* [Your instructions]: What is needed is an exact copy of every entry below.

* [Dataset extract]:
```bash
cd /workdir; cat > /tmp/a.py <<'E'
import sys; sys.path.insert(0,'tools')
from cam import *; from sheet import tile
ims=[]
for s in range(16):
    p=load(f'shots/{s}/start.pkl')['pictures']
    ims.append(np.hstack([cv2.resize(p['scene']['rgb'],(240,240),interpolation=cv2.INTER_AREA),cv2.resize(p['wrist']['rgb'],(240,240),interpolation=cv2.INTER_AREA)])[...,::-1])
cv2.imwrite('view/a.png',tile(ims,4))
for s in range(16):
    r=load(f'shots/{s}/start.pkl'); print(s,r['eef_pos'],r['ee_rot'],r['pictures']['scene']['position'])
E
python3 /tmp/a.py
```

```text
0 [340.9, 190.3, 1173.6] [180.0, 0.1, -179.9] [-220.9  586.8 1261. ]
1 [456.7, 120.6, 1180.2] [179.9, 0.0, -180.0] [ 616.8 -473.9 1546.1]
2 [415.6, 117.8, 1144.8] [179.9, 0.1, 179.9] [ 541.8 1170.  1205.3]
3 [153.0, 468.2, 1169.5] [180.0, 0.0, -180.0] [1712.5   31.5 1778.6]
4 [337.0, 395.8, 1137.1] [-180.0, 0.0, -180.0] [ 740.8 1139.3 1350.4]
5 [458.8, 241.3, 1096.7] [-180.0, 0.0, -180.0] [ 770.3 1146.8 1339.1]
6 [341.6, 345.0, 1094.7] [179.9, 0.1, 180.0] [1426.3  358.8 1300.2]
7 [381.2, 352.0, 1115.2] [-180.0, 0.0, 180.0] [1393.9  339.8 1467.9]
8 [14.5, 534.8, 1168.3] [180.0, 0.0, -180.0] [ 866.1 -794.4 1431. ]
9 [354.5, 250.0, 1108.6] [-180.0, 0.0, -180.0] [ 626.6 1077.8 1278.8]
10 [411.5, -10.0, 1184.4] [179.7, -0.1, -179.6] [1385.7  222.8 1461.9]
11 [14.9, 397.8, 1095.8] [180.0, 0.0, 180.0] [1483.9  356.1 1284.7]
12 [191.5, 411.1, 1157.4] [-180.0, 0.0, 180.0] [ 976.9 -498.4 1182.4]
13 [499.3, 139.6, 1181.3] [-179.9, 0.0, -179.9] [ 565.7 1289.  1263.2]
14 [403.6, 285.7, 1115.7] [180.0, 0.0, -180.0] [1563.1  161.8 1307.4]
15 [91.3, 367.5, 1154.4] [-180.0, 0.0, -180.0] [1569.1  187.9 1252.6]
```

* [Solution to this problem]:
```bash
cd /workdir; cat > /tmp/a.py <<'E'
import sys; sys.path.insert(0,'tools')
from cam import *; from sheet import tile
ims=[]
for s in range(16):
    p=load(f'shots/{s}/start.pkl')['pictures']
    ims.append(np.hstack([cv2.resize(p['scene']['rgb'],(240,240),interpolation=cv2.INTER_AREA),cv2.resize(p['wrist']['rgb'],(240,240),interpolation=cv2.INTER_AREA)])[...,::-1])
cv2.imwrite('view/a.png',tile(ims,4))
for s in range(16):
    r=load(f'shots/{s}/start.pkl'); print(s,r['eef_pos'],r['ee_rot'],r['pictures']['scene']['position'])
E
python3 /tmp/a.py
```

```text
0 [340.9, 190.3, 1173.6] [180.0, 0.1, -179.9] [-220.9  586.8 1261. ]
1 [456.7, 120.6, 1180.2] [179.9, 0.0, -180.0] [ 616.8 -473.9 1546.1]
2 [415.6, 117.8, 1144.8] [179.9, 0.1, 179.9] [ 541.8 1170.  1205.3]
3 [153.0, 468.2, 1169.5] [180.0, 0.0, -180.0] [1712.5   31.5 1778.6]
4 [337.0, 395.8, 1137.1] [-180.0, 0.0, -180.0] [ 740.8 1139.3 1350.4]
5 [458.8, 241.3, 1096.7] [-180.0, 0.0, -180.0] [ 770.3 1146.8 1339.1]
6 [341.6, 345.0, 1094.7] [179.9, 0.1, 180.0] [1426.3  358.8 1300.2]
7 [381.2, 352.0, 1115.2] [-180.0, 0.0, 180.0] [1393.9  339.8 1467.9]
8 [14.5, 534.8, 1168.3] [180.0, 0.0, -180.0] [ 866.1 -794.4 1431. ]
9 [354.5, 250.0, 1108.6] [-180.0, 0.0, -180.0] [ 626.6 1077.8 1278.8]
10 [411.5, -10.0, 1184.4] [179.7, -0.1, -179.6] [1385.7  222.8 1461.9]
11 [14.9, 397.8, 1095.8] [180.0, 0.0, 180.0] [1483.9  356.1 1284.7]
12 [191.5, 411.1, 1157.4] [-180.0, 0.0, 180.0] [ 976.9 -498.4 1182.4]
13 [499.3, 139.6, 1181.3] [-179.9, 0.0, -179.9] [ 565.7 1289.  1263.2]
14 [403.6, 285.7, 1115.7] [180.0, 0.0, -180.0] [1563.1  161.8 1307.4]
15 [91.3, 367.5, 1154.4] [-180.0, 0.0, -180.0] [1569.1  187.9 1252.6]
```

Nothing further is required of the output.